(Pic credit: pixabay)
Since I am told I am of a certain age (pretty sure it means elderly) and of a certain status (pretty sure it was derogatory), I decided to make fun of these words. I decided to add the memories and subtract the insults which was indicated.
Throughout this year, I want to explore, explore my memories, explore my thoughts, explore my views, explore parts of my life which I have forgotten. The brain has a tendency to remember the bad parts and forget the good. I want to rattle this brain of mine, go deep down its lanes, to the happy memories, some nostalgic ones (I really don’t do nostalgia) and see what falls out, to become words.
These are my personal thoughts, my personal words, and parts of my life. They have nothing to do with the rules of the society or the world. So here I go, baring my soul, searching the by lanes, hoping I find those gold nuggets, which have been hidden for so long.
Join me on this journey, read if you want to, comment if it triggers your memories. Do not insult or be derogatory. That comment will never be acknowledged. This is for all of us who have lived our life on earth, wearing the scars of life with pride.
Thank you
Till laters… Adieu.
42 Responses
Thoughts are real. Indeed
Thank you, Ben. I have no idea when and what would come out from my heart and mind… But let’s see. I need to know ‘me’ more
Let your subconscious show you the way !
I will try… Never done something like this. Thank you for your support… 💗💗
Don’t let those awful words get to you, Shalini (ugh. horribly stereotypical)! You’re only as old as you feel. And I would love to hear your more of your thoughts!😀😁
Haha I know, there are few people like you who are willing to see the world. And some who never will see the broader world.
Basically, this is a catharsis for me to see what is hiding in my thoughts and memories… 😇
Thank you so much, Shreya. It is really nice to hear your encouraging words. It feels so good. Believe me, made my evening
I look forward to seeing more!
I have written something, Jay… Something which is keeping me awake at nights. Will post it tomorrow.
🙂
Reblogged this on Die Erste Eslarner Zeitung – Aus und über Eslarn, sowie die bayerisch-tschechische Region!.
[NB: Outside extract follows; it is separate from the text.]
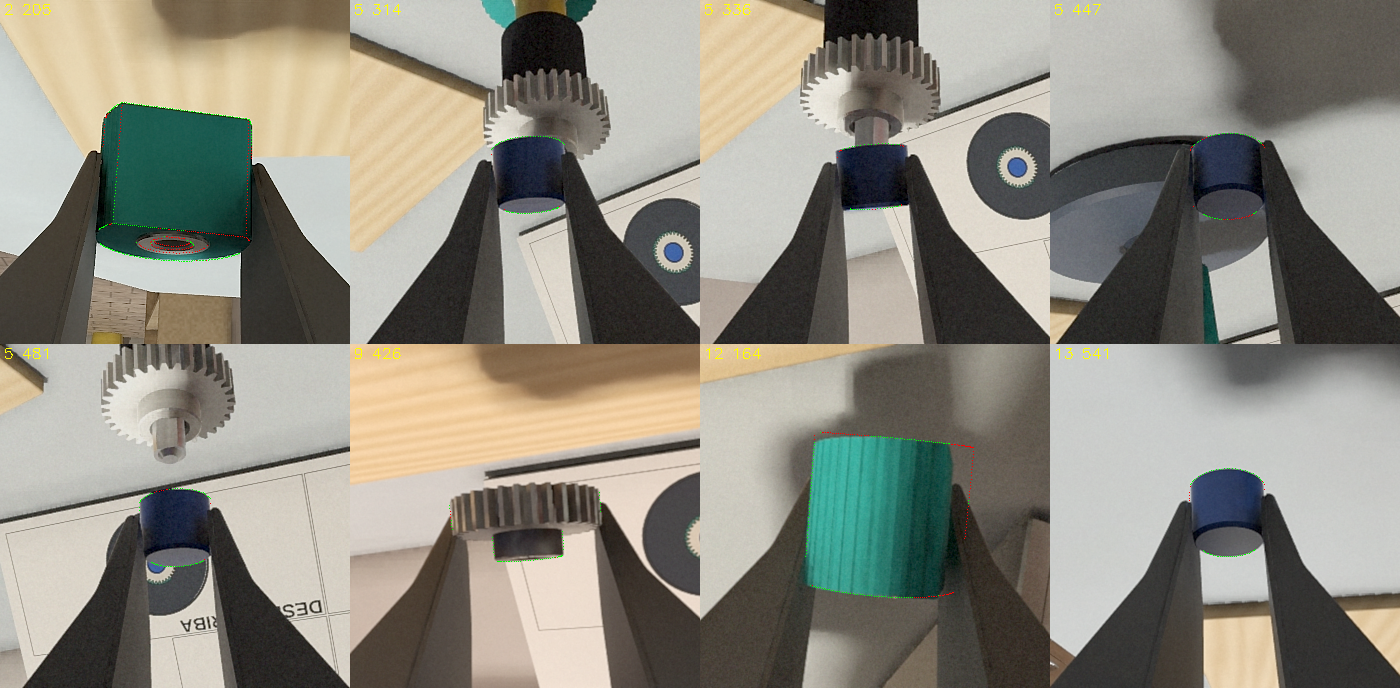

Lets look forward. The fascination will come true. 😉
Haha let’s see..
I am sure, if you are guiding the experiences. 😉
I have no idea. They are just my thoughts. Let’s see what I write
Interesting that you view “of a certain age” to mean elderly. I’ve been told that before but I didn’t interpret as elderly; more of I’m at an age where I should have basic common sense or I’m at an age that’s perfect to start a family. Stuff like that. Interested in seeing your future thoughts and sharing opinions 🙂
Haha I was told that I am of a certain age which to him/her is elderly. Thus is a direct quote by these bloggers. I am proud of my age. I honestly didn’t think I would live so long with health problems. So I just realised all that when I saw my reports while cleaning cupboards. So believe me, I am damn proud of my age. I have survived and lived..
Obviously they have a very different interpretation of elderly. I feel like 75+ is elderly. Maybe next time they tell you that, you ask them what age they consider elderly? Now if it’s just the singular “elder” then that’s different cause I now people say elder as anyone older than them as a sign of respect.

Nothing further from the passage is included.